Bertepatan hari ini, 1 Juni 2016, Hari Lahir Pancasila, aku keluar sejenak dari “rumah hening”. Semata-mata untuk merayakan Hari Lahir Pancasila. Tapi dengan cara yang tak lazim. Merayakannya dengan sebuah pengakuan, “Aku benci Pancasila!”
Ini pengakuan serius. Peristiwa lama. Tahun 1970 kalau tak salah. Waktu itu aku kelas 3 Sekolah Dasar.
Guruku, tepatnya guru kami, mewajibkan tiap siswa harus hafal Pancasila. “Harus hafal luar kepala,” katanya.
Kalau dipikir sekarang, guru kami itu aneh sekali. Hafal luar kepala, katanya. Kalau di luar kepala, mana bisa hafal. Hafal itu kalau ada di dalam kepala. Di dalam benak.
Aneh. Tapi sudahlah. Waktu itu aku belum bisa berpikir kritis. Jadi, tanpa pikir, terima saja apa kata guru.
Masalahnya, “hafal luar kepala” itu harus dibuktikan. Maka secara bergilir, tiap siswa harus maju ke depan kelas mengucapkan kelima sila Pancasila di luar kepala.
Entah bagaimana caranya, hanya segelintir siswa yang tidak hafal luar kepala. Cilakanya, di antara segelintir itu, termasuklah aku.
Lebih cilaka lagi aku, sudah tiga kali berdiri di depan kelas, dan tiga kali itu pula tidak hafal Pancasila di luar kepala.

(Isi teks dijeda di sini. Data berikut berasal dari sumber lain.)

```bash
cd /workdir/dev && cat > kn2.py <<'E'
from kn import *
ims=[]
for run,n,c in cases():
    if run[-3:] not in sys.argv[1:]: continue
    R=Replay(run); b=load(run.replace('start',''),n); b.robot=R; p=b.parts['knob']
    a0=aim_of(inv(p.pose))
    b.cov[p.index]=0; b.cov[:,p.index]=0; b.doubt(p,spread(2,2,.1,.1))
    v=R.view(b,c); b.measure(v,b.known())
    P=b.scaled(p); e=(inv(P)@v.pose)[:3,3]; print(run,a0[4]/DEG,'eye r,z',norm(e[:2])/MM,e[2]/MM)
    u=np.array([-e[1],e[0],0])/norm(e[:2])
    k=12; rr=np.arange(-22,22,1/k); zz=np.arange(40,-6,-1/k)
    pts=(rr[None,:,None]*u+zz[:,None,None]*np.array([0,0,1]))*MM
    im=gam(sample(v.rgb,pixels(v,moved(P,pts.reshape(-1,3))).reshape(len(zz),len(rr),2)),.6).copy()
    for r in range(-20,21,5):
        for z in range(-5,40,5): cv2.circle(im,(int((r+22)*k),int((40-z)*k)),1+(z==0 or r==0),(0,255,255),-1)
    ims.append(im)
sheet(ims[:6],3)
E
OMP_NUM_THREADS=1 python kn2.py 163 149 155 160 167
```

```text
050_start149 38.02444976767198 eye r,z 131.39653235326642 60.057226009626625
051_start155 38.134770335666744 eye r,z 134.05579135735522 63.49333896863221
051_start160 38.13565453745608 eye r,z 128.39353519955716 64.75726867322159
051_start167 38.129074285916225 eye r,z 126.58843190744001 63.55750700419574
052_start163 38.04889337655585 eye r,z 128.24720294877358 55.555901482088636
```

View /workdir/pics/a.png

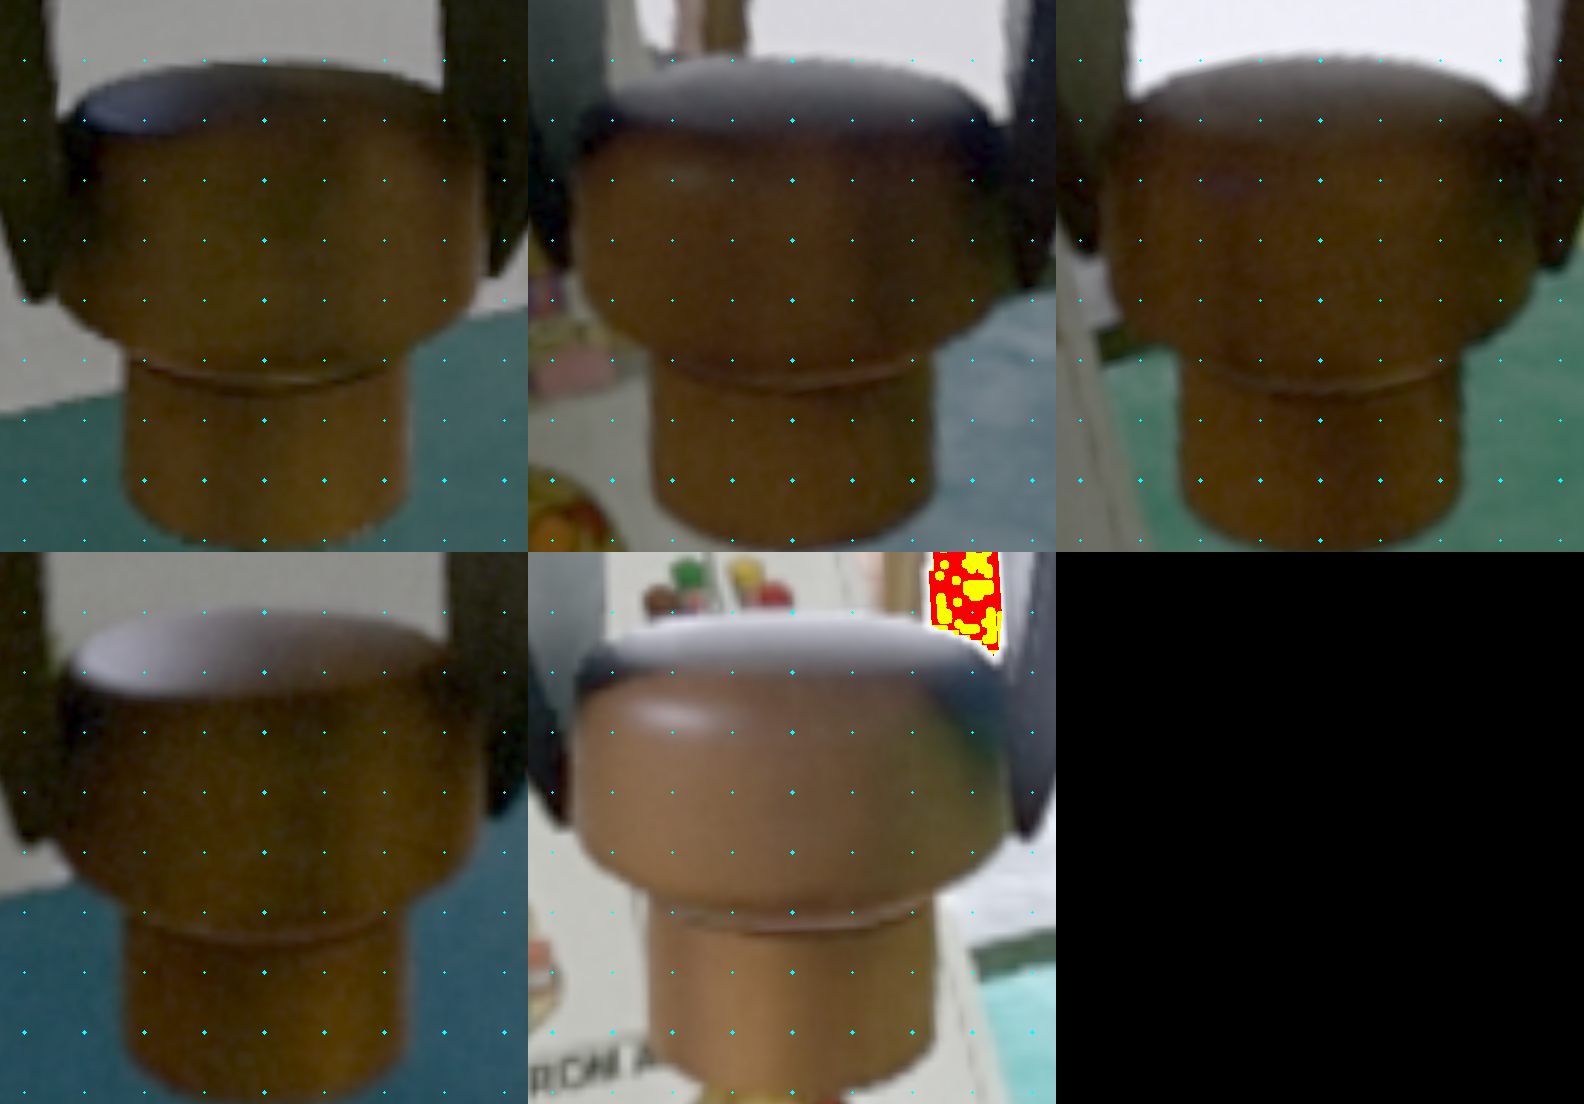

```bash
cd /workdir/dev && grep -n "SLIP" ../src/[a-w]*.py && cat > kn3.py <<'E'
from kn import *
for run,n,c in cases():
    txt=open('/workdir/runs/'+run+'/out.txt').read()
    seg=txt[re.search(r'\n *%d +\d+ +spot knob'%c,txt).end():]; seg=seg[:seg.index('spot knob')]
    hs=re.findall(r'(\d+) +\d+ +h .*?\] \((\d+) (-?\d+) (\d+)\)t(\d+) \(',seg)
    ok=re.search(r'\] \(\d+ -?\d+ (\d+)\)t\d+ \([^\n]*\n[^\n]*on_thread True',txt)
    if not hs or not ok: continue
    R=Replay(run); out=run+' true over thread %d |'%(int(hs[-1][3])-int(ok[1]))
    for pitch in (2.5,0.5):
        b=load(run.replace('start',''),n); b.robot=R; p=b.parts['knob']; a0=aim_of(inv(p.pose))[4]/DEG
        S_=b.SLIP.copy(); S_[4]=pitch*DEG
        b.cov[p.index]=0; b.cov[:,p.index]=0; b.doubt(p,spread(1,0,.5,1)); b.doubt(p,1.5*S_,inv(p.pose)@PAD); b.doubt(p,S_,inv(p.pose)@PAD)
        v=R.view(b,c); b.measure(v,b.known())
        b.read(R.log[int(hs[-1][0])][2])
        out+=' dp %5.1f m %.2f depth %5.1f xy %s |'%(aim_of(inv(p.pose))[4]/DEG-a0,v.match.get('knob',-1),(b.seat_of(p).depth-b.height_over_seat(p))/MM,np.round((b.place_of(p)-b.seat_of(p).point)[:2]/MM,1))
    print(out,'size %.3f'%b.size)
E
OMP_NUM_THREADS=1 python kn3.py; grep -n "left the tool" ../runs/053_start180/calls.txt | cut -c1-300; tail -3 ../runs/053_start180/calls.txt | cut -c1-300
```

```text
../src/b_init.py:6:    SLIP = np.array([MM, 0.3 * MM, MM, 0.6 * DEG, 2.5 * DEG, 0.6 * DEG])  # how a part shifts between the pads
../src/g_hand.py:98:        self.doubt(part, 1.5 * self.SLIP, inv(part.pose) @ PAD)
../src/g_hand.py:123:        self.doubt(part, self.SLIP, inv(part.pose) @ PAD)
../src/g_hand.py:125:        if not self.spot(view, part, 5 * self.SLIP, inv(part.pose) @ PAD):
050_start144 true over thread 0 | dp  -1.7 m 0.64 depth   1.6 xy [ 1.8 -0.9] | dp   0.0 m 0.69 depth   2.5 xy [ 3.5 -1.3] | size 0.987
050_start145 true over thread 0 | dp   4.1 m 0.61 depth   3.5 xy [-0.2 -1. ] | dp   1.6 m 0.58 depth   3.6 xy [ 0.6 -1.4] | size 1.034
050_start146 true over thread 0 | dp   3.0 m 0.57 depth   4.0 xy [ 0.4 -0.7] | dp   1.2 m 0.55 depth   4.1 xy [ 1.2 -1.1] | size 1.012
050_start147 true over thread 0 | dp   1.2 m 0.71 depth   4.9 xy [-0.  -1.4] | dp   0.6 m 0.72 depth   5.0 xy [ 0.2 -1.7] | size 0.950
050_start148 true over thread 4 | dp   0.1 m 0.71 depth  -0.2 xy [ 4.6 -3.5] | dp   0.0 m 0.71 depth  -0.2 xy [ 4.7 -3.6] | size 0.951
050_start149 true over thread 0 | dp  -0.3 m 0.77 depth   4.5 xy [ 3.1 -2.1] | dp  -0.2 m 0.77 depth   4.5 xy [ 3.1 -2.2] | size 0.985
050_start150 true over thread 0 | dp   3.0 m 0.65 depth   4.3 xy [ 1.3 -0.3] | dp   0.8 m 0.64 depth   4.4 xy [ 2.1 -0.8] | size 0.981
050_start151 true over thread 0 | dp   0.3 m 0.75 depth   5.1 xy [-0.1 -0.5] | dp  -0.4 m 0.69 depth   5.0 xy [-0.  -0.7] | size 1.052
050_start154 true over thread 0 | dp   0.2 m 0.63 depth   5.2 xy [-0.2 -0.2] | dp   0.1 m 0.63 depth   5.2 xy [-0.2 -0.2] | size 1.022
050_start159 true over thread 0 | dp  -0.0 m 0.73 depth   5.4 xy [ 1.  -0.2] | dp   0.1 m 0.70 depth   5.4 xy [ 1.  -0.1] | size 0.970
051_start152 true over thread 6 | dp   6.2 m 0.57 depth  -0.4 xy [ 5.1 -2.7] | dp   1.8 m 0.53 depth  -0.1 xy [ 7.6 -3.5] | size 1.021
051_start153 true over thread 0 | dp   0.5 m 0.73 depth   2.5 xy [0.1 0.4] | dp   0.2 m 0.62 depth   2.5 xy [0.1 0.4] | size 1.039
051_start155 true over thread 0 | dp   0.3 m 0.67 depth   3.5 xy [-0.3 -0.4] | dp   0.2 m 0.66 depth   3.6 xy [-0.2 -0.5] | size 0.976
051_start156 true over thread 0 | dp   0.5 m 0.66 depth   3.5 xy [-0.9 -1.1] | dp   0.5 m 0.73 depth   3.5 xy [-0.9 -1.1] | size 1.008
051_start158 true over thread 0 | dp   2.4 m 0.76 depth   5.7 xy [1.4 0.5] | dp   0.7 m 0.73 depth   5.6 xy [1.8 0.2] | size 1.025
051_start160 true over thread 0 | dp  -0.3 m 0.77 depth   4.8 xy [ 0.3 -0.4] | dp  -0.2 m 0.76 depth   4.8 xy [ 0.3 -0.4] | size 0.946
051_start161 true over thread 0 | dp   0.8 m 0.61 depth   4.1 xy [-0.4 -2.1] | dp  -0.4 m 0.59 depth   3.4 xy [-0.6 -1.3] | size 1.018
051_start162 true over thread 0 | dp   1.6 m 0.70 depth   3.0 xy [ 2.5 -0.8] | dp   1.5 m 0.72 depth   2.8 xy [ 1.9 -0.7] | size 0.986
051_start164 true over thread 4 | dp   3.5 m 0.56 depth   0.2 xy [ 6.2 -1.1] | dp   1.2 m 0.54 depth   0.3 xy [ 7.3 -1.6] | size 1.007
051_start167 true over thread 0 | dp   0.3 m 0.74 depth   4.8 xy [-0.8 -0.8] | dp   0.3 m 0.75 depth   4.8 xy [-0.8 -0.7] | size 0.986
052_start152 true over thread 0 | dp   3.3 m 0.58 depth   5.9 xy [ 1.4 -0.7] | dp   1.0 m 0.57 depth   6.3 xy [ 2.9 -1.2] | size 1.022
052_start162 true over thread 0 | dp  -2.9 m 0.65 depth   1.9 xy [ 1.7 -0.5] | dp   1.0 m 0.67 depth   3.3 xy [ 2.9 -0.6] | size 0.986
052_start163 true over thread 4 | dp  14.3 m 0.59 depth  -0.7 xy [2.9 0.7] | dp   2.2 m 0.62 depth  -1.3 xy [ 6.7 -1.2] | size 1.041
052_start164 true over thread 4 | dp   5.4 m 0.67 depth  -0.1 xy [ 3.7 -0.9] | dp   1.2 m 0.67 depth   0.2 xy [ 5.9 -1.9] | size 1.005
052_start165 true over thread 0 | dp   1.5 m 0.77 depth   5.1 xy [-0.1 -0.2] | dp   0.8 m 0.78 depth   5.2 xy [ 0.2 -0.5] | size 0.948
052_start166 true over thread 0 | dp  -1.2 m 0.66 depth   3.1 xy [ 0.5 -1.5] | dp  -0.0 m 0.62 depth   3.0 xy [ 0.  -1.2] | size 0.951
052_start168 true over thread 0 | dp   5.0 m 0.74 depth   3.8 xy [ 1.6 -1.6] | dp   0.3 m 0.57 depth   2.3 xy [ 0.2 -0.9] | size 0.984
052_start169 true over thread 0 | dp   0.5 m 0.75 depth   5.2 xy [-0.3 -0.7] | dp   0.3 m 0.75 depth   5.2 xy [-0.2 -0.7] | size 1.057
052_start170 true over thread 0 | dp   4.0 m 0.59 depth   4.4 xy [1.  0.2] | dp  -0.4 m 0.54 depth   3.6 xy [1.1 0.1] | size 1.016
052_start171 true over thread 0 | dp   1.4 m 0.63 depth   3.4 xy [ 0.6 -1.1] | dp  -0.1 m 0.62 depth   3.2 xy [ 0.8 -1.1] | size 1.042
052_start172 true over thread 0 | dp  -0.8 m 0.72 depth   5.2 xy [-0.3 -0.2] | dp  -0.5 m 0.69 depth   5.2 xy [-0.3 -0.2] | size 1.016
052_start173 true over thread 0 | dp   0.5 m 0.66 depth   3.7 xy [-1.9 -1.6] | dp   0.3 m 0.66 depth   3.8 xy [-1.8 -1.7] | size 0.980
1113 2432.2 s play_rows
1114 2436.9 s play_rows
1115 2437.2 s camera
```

Malulah aku pada teman-teman. Lebih malu lagi, dan juga sangat sakit, karena sudah tiga kali itu betis kiri dan kananku disabet guru kami pakai rotan. “Upah untuk anak yang tak hafal Pancasila,” katanya.
Waktu itu guru memukul siswa masih lumrah. Bahkan didukung oleh orangtua. “Hajar saja kalau nakal atau bodoh Pak Guru,” begitu kata orangtua.
Orangtua bisa terima anaknya dipukul guru. Tapi aku tidak. Aku tak terima dipukul lantaran tak hafal Pancasila.